Anna mendelik lalu memukul gemas punggung tangan Micha, “Tsk! Apa maksudmu dengan menyebut manusia gila itu adalah kekasihku?”
Micha tersenyum lebar ketika Anna kesal seperti ini, “Lho? Aku benar,kan?”
Anna mendengkus, “Huh! Apa yang benar? Sejak kapan seleraku berubah menjadi pria dengan wajah tua seperti dia? Kamu paling tahu jika seleraku adalah pria berondong dengan wajah imut dan juga tampan menawan. Sedangkan dia, pria arogan dan jelek itu jauh dari kata imut dan menawan. Sawan, mungkin iya!” ucap Anna dengan sangat kesal.

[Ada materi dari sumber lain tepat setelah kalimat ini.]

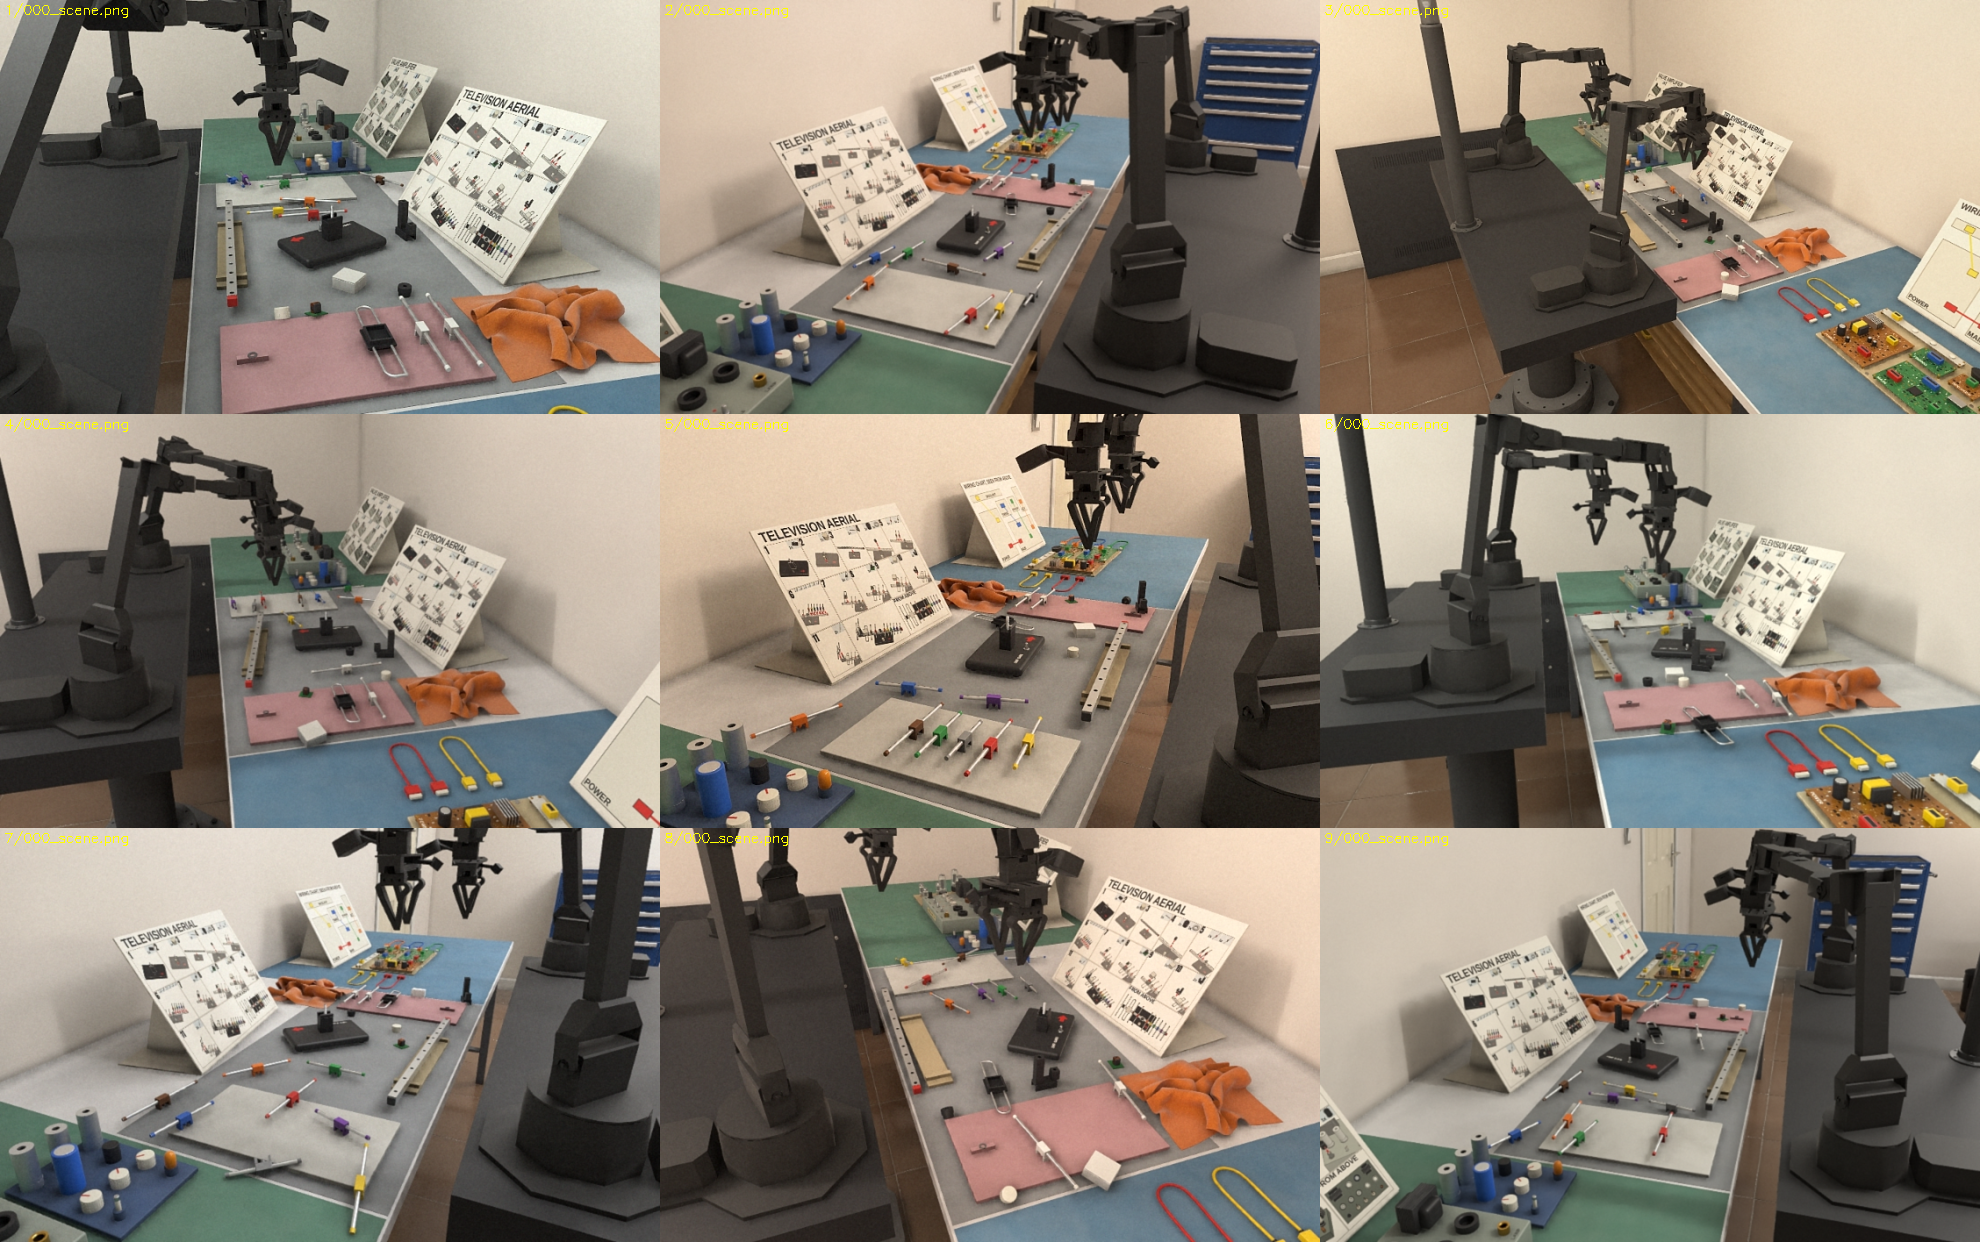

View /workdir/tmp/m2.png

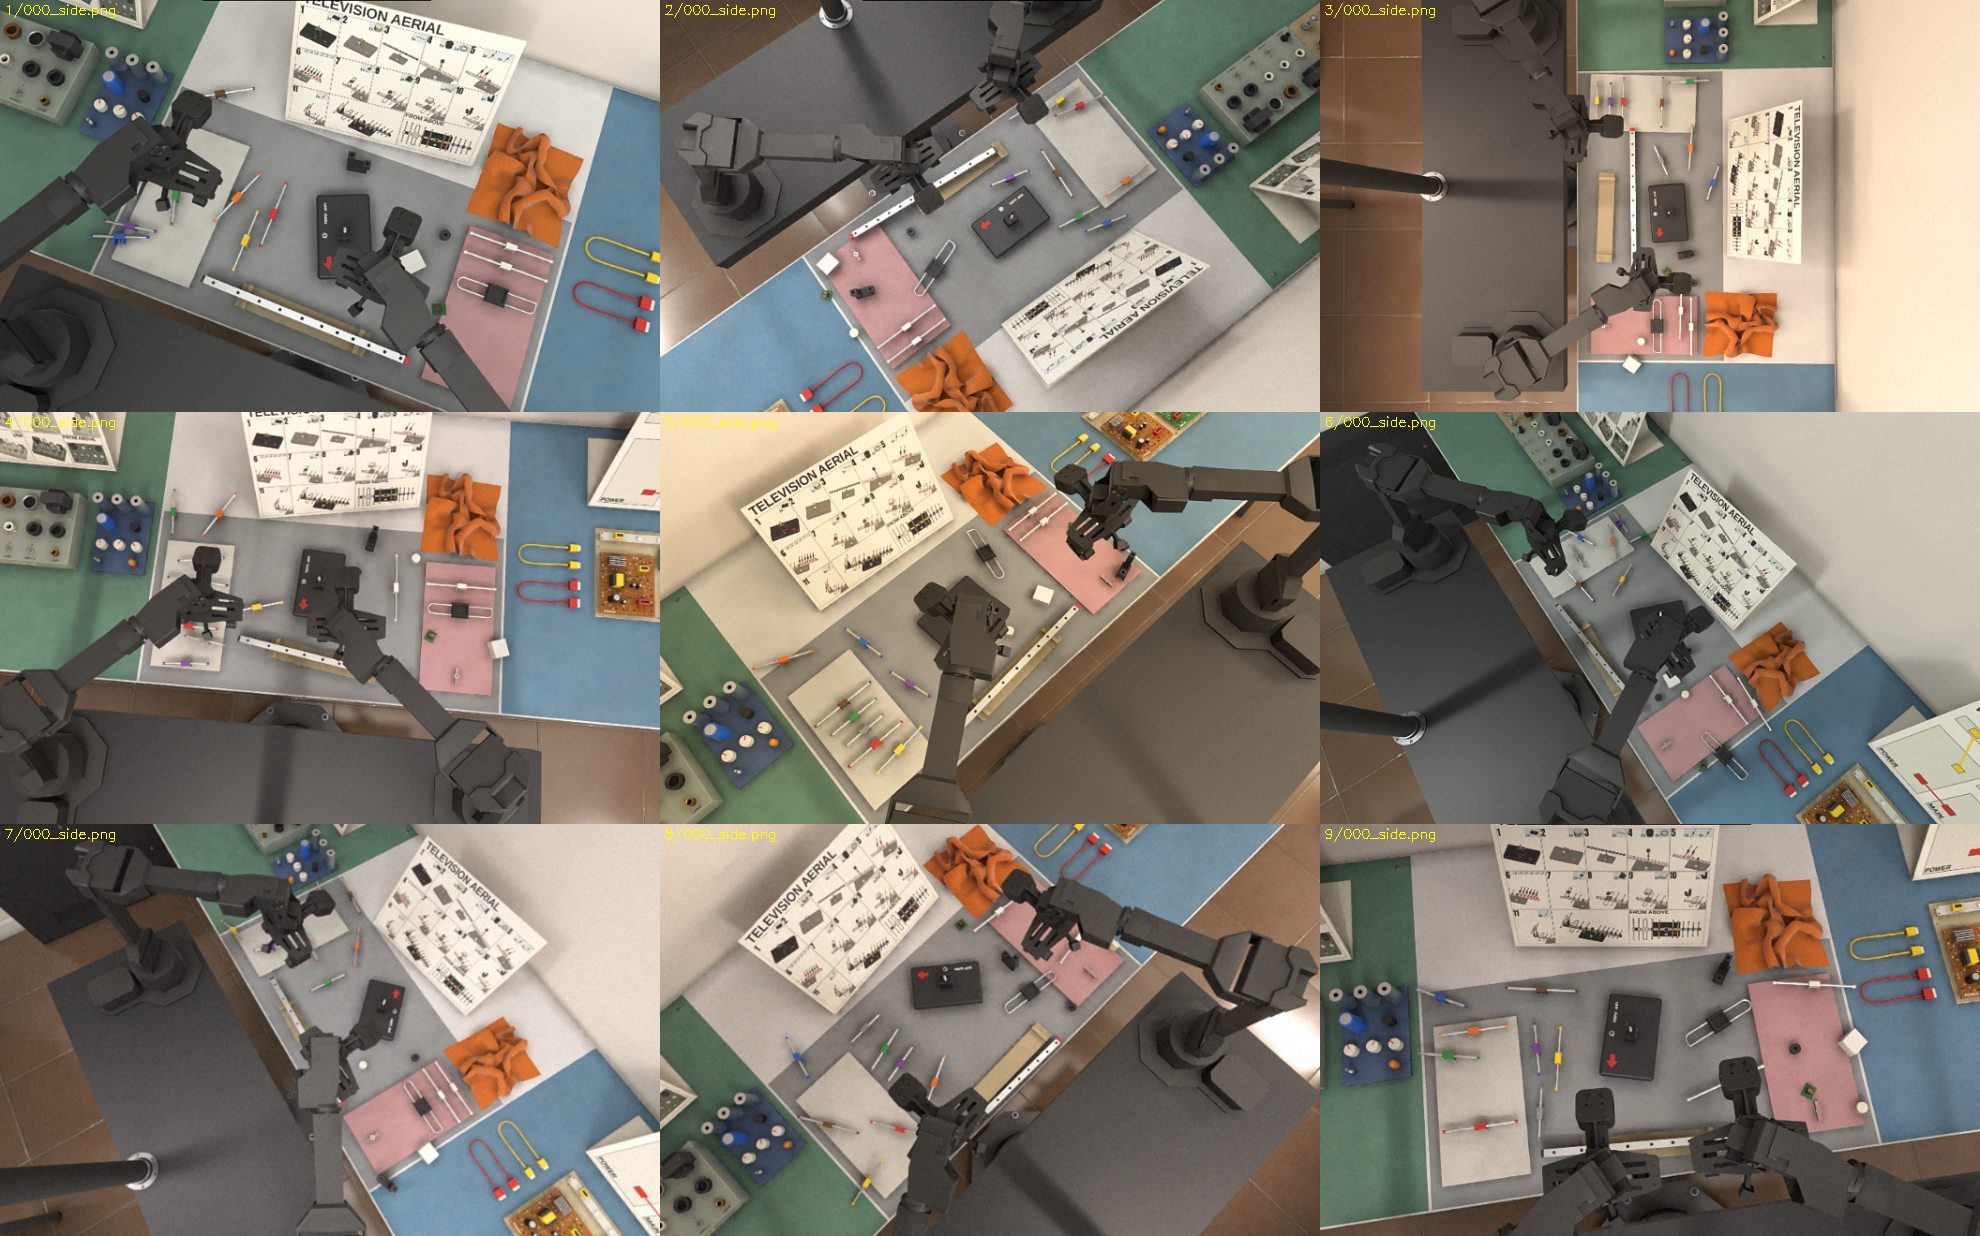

Micha hampir terbahak jika saja ia tak langsung membungkam mulutnya sendiri dengan telapak tangan. Hufft… jika itu terjadi, bisa jadi Micha akan langsung di mangsa hidup-hidup oleh Andre. Melihat kedua sahabatnya saling berbisik, Arumi pun merasa sedikit penasaran.
“Apa yang kalian bicarakan?” bisiknya pada Micha dan Anna.
Micha dan Anna lantas menatap Arumi dan kompak menunjuk arloji masing-masing. Mengetahui kode yang diberikan kedua sahabatnya ini, Arumi ikut mengangguk sambil memasang wajah kesal.
“Dia mengoceh terus menerus seperti burung beo! Bagaimana jika kita pulang terlalu larut? Apa dia tidak memikirkan kita, kaum wanita yang notabene rawan menjadi korban kejahatan?” bisik Arumi yang pada akhirnya turut mengomel.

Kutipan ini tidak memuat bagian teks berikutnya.